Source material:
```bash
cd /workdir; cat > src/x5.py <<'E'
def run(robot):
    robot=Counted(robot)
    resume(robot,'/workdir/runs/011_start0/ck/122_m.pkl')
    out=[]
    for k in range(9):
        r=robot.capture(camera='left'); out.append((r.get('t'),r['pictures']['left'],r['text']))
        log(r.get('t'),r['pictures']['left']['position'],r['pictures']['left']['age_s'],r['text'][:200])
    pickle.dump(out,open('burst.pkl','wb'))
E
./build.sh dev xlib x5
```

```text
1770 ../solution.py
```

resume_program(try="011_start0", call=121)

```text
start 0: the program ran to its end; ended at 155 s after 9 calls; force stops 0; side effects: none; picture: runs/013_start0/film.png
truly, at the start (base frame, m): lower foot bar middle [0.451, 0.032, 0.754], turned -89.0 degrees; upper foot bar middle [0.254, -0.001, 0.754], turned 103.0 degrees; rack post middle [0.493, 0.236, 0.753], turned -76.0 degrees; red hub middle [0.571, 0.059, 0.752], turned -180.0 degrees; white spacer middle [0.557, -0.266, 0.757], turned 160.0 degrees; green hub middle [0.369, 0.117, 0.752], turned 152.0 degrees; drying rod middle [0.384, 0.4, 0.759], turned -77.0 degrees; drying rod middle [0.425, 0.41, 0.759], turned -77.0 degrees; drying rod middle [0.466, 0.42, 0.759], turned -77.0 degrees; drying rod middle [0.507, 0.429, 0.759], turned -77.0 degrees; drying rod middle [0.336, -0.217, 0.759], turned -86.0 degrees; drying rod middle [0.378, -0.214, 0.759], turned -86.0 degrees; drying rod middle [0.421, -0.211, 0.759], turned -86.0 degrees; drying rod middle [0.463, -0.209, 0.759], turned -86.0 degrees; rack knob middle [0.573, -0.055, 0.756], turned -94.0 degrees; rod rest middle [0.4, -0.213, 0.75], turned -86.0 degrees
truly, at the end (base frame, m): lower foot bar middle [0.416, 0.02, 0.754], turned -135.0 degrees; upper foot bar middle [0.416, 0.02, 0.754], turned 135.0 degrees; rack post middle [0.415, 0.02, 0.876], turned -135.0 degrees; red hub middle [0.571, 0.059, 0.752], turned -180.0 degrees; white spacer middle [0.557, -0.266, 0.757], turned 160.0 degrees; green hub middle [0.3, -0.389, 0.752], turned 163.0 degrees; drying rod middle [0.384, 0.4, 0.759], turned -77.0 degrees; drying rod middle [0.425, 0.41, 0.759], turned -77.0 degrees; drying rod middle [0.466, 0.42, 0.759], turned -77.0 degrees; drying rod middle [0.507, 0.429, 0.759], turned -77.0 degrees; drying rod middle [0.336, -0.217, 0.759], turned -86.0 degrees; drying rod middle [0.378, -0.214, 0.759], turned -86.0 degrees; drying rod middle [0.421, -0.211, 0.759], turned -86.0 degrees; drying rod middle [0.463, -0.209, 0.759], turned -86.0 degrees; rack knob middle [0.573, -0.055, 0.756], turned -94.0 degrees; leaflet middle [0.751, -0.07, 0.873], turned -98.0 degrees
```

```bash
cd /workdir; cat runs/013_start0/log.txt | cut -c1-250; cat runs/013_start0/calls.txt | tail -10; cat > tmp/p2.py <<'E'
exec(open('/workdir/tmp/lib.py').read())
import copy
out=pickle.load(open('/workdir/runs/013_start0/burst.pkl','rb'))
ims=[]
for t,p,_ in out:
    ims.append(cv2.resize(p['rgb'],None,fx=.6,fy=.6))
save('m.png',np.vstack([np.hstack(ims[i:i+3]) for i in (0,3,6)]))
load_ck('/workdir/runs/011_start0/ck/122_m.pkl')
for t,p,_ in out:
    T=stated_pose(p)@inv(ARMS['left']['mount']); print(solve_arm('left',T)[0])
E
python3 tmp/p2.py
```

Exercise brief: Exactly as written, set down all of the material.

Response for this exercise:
```bash
cd /workdir; cat > src/x5.py <<'E'
def run(robot):
    robot=Counted(robot)
    resume(robot,'/workdir/runs/011_start0/ck/122_m.pkl')
    out=[]
    for k in range(9):
        r=robot.capture(camera='left'); out.append((r.get('t'),r['pictures']['left'],r['text']))
        log(r.get('t'),r['pictures']['left']['position'],r['pictures']['left']['age_s'],r['text'][:200])
    pickle.dump(out,open('burst.pkl','wb'))
E
./build.sh dev xlib x5
```

```text
1770 ../solution.py
```

resume_program(try="011_start0", call=121)

```text
start 0: the program ran to its end; ended at 155 s after 9 calls; force stops 0; side effects: none; picture: runs/013_start0/film.png
truly, at the start (base frame, m): lower foot bar middle [0.451, 0.032, 0.754], turned -89.0 degrees; upper foot bar middle [0.254, -0.001, 0.754], turned 103.0 degrees; rack post middle [0.493, 0.236, 0.753], turned -76.0 degrees; red hub middle [0.571, 0.059, 0.752], turned -180.0 degrees; white spacer middle [0.557, -0.266, 0.757], turned 160.0 degrees; green hub middle [0.369, 0.117, 0.752], turned 152.0 degrees; drying rod middle [0.384, 0.4, 0.759], turned -77.0 degrees; drying rod middle [0.425, 0.41, 0.759], turned -77.0 degrees; drying rod middle [0.466, 0.42, 0.759], turned -77.0 degrees; drying rod middle [0.507, 0.429, 0.759], turned -77.0 degrees; drying rod middle [0.336, -0.217, 0.759], turned -86.0 degrees; drying rod middle [0.378, -0.214, 0.759], turned -86.0 degrees; drying rod middle [0.421, -0.211, 0.759], turned -86.0 degrees; drying rod middle [0.463, -0.209, 0.759], turned -86.0 degrees; rack knob middle [0.573, -0.055, 0.756], turned -94.0 degrees; rod rest middle [0.4, -0.213, 0.75], turned -86.0 degrees
truly, at the end (base frame, m): lower foot bar middle [0.416, 0.02, 0.754], turned -135.0 degrees; upper foot bar middle [0.416, 0.02, 0.754], turned 135.0 degrees; rack post middle [0.415, 0.02, 0.876], turned -135.0 degrees; red hub middle [0.571, 0.059, 0.752], turned -180.0 degrees; white spacer middle [0.557, -0.266, 0.757], turned 160.0 degrees; green hub middle [0.3, -0.389, 0.752], turned 163.0 degrees; drying rod middle [0.384, 0.4, 0.759], turned -77.0 degrees; drying rod middle [0.425, 0.41, 0.759], turned -77.0 degrees; drying rod middle [0.466, 0.42, 0.759], turned -77.0 degrees; drying rod middle [0.507, 0.429, 0.759], turned -77.0 degrees; drying rod middle [0.336, -0.217, 0.759], turned -86.0 degrees; drying rod middle [0.378, -0.214, 0.759], turned -86.0 degrees; drying rod middle [0.421, -0.211, 0.759], turned -86.0 degrees; drying rod middle [0.463, -0.209, 0.759], turned -86.0 degrees; rack knob middle [0.573, -0.055, 0.756], turned -94.0 degrees; leaflet middle [0.751, -0.07, 0.873], turned -98.0 degrees
```

```bash
cd /workdir; cat runs/013_start0/log.txt | cut -c1-250; cat runs/013_start0/calls.txt | tail -10; cat > tmp/p2.py <<'E'
exec(open('/workdir/tmp/lib.py').read())
import copy
out=pickle.load(open('/workdir/runs/013_start0/burst.pkl','rb'))
ims=[]
for t,p,_ in out:
    ims.append(cv2.resize(p['rgb'],None,fx=.6,fy=.6))
save('m.png',np.vstack([np.hstack(ims[i:i+3]) for i in (0,3,6)]))
load_ck('/workdir/runs/011_start0/ck/122_m.pkl')
for t,p,_ in out:
    T=stated_pose(p)@inv(ARMS['left']['mount']); print(solve_arm('left',T)[0])
E
python3 tmp/p2.py
```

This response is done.